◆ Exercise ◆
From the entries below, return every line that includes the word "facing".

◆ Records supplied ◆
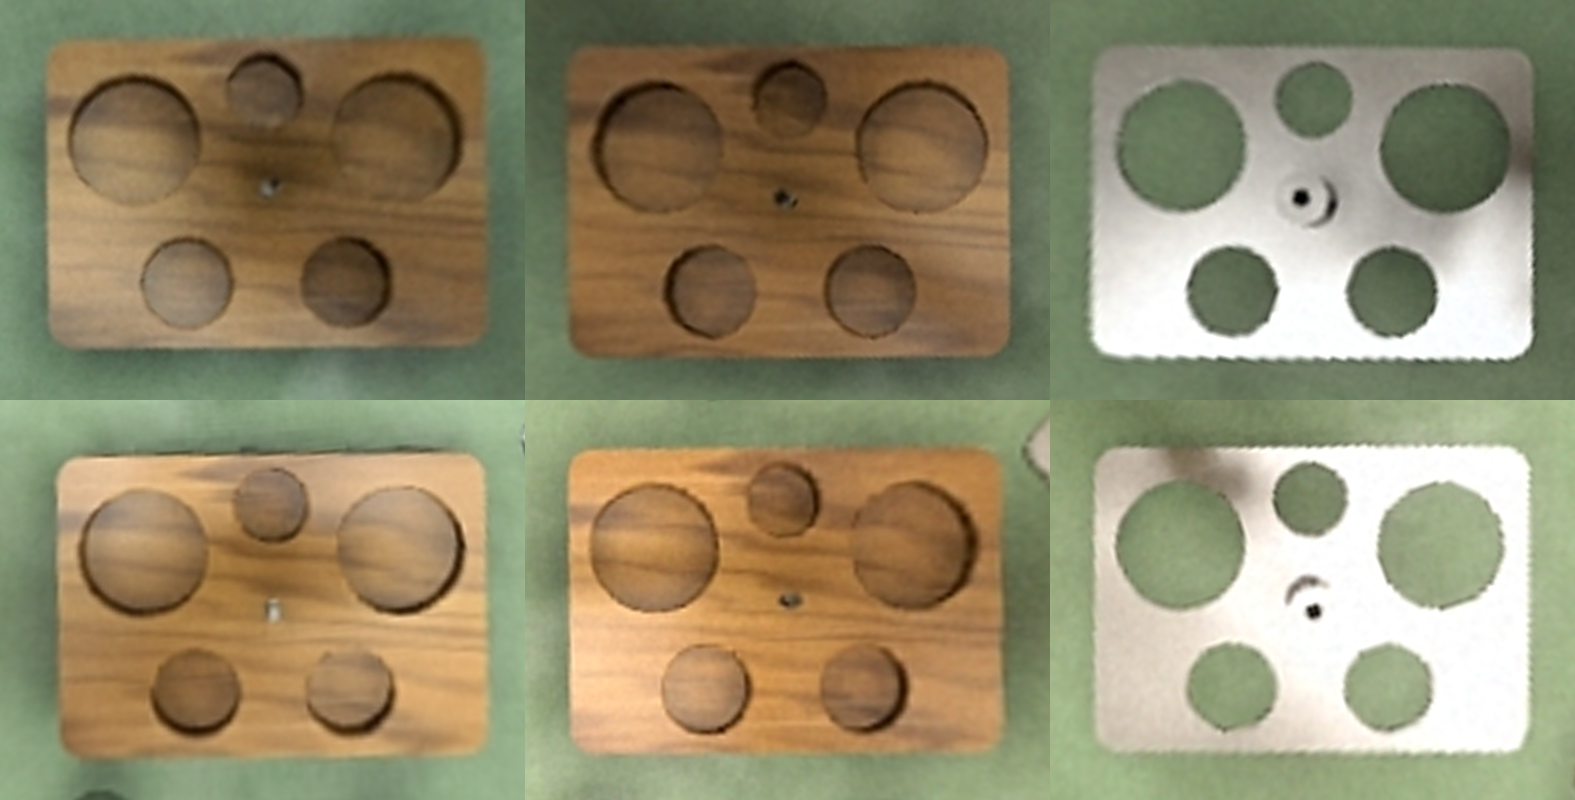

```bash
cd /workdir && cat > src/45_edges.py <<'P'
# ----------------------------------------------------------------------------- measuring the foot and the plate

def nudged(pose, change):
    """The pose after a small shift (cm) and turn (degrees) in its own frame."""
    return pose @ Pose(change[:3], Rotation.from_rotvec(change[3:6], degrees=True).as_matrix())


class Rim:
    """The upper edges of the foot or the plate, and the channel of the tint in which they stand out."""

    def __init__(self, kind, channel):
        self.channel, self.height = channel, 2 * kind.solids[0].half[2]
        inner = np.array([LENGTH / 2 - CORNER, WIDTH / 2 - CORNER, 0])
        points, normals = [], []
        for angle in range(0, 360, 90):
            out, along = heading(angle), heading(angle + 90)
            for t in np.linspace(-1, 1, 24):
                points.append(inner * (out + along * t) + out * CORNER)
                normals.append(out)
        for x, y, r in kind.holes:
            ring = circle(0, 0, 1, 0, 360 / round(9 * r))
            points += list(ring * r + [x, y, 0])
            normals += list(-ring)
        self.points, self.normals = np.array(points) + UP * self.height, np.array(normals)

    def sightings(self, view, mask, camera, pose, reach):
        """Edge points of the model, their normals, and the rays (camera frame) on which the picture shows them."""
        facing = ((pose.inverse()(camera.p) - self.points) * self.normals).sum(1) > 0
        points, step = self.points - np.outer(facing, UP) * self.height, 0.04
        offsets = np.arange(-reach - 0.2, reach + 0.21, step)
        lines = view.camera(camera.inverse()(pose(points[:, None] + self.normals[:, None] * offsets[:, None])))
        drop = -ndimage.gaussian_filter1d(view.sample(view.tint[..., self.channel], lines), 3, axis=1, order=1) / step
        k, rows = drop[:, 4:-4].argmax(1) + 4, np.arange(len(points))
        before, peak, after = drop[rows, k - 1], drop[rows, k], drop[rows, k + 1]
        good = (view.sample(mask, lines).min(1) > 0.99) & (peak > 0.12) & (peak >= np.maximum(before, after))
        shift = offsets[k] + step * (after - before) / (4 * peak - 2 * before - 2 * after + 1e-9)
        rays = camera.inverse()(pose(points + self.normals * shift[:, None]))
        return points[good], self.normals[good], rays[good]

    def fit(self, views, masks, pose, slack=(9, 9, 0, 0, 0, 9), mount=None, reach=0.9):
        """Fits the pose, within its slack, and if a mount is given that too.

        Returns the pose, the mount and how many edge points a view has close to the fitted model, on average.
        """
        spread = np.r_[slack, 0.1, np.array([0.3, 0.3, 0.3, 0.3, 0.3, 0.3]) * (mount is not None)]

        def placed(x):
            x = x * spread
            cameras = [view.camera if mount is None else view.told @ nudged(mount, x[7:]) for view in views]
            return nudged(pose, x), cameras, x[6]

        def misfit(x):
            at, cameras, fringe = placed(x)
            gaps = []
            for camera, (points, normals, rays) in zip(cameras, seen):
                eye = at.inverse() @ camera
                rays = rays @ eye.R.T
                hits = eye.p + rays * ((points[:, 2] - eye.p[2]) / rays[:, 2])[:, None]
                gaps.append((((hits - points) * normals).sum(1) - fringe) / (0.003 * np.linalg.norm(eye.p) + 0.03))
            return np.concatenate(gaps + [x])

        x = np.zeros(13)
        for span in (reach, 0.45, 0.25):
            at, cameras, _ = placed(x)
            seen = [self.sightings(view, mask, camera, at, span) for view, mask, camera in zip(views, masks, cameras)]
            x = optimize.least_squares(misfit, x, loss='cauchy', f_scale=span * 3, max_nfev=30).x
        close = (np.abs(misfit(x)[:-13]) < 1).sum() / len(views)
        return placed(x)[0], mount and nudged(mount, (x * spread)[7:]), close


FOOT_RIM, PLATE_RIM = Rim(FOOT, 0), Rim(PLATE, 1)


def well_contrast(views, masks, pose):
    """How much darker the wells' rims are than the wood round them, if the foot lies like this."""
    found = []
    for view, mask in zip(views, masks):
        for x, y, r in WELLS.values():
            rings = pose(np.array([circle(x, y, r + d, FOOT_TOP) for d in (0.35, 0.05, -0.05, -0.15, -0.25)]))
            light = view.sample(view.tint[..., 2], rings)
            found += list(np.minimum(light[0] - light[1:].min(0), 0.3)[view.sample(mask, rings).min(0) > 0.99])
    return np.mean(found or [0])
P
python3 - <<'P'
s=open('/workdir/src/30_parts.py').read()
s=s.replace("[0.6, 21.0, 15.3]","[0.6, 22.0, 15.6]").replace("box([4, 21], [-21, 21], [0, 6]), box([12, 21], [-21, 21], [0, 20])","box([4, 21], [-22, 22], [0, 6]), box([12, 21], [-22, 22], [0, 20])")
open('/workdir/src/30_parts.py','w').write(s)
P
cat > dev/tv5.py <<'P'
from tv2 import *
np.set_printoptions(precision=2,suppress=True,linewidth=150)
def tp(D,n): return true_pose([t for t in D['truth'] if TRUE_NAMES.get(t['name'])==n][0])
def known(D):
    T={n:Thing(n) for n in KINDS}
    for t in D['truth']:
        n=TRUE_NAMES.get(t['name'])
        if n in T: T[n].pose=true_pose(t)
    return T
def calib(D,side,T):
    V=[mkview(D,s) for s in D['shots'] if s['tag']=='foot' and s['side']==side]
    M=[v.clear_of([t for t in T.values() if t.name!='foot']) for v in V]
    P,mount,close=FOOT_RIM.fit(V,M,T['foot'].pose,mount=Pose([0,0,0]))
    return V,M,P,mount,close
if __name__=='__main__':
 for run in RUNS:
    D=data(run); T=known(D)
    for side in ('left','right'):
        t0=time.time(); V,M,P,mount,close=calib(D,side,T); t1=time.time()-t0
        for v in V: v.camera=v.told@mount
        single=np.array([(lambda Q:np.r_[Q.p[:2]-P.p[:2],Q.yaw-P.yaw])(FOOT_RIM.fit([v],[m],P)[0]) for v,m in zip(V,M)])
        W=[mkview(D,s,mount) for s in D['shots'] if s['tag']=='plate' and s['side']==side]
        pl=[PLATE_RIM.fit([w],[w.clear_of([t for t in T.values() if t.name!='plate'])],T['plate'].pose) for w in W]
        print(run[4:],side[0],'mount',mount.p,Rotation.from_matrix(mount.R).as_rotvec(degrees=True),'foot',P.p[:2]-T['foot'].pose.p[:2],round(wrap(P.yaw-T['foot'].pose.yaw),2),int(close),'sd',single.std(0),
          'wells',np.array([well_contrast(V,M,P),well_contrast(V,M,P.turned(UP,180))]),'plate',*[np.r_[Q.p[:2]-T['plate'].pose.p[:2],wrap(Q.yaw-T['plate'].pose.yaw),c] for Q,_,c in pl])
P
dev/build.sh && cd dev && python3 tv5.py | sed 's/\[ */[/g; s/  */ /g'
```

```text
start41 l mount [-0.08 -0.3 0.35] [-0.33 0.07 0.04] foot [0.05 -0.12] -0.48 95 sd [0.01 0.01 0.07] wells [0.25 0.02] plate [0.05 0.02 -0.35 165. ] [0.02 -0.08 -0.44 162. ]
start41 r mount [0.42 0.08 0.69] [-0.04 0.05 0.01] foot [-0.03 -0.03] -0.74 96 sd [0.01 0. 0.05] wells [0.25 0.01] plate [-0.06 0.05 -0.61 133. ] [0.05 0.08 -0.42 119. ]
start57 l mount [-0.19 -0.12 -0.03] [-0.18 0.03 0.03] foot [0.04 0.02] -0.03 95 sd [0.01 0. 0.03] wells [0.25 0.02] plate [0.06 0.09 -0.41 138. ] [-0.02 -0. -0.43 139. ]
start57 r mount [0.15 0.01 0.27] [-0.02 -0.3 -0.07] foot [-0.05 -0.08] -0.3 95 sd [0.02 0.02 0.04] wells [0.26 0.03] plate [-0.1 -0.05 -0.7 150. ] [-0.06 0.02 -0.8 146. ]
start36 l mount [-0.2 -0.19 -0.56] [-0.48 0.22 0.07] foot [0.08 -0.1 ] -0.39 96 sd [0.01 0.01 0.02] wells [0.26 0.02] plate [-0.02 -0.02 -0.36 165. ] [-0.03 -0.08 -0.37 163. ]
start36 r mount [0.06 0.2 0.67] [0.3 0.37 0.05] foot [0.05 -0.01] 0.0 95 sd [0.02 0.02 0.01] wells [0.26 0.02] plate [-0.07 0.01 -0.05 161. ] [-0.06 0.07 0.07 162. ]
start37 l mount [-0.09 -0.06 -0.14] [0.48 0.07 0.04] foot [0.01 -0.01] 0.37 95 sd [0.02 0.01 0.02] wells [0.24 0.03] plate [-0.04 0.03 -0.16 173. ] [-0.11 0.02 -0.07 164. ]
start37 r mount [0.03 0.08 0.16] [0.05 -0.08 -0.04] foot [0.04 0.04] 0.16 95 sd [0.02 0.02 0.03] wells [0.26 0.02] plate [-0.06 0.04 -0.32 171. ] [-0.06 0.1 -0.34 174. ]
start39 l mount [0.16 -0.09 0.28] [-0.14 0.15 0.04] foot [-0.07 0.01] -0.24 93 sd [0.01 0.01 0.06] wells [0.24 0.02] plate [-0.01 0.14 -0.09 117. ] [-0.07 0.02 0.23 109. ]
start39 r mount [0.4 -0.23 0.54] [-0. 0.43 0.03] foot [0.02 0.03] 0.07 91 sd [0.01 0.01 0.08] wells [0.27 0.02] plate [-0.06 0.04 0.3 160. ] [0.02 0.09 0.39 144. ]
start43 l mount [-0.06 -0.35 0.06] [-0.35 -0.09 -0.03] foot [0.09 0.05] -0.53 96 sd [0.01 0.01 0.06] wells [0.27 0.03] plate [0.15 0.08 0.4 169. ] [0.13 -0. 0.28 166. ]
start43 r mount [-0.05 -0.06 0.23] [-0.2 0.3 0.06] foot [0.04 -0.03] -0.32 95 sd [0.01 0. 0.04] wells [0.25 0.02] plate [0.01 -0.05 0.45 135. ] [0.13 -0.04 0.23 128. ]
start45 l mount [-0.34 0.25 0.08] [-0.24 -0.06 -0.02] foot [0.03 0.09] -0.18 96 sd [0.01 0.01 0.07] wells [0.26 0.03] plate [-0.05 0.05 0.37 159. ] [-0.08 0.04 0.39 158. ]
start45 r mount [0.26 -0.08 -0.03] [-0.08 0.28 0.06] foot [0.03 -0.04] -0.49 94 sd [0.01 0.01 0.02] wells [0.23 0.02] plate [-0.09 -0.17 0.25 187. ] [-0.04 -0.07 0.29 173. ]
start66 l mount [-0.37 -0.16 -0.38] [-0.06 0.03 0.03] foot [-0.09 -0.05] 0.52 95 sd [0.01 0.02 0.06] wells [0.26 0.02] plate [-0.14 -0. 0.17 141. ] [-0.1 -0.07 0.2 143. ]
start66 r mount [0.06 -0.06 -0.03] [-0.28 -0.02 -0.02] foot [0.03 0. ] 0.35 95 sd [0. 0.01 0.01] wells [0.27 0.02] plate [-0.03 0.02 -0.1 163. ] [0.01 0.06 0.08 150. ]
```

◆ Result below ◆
        facing = ((pose.inverse()(camera.p) - self.points) * self.normals).sum(1) > 0
        points, step = self.points - np.outer(facing, UP) * self.height, 0.04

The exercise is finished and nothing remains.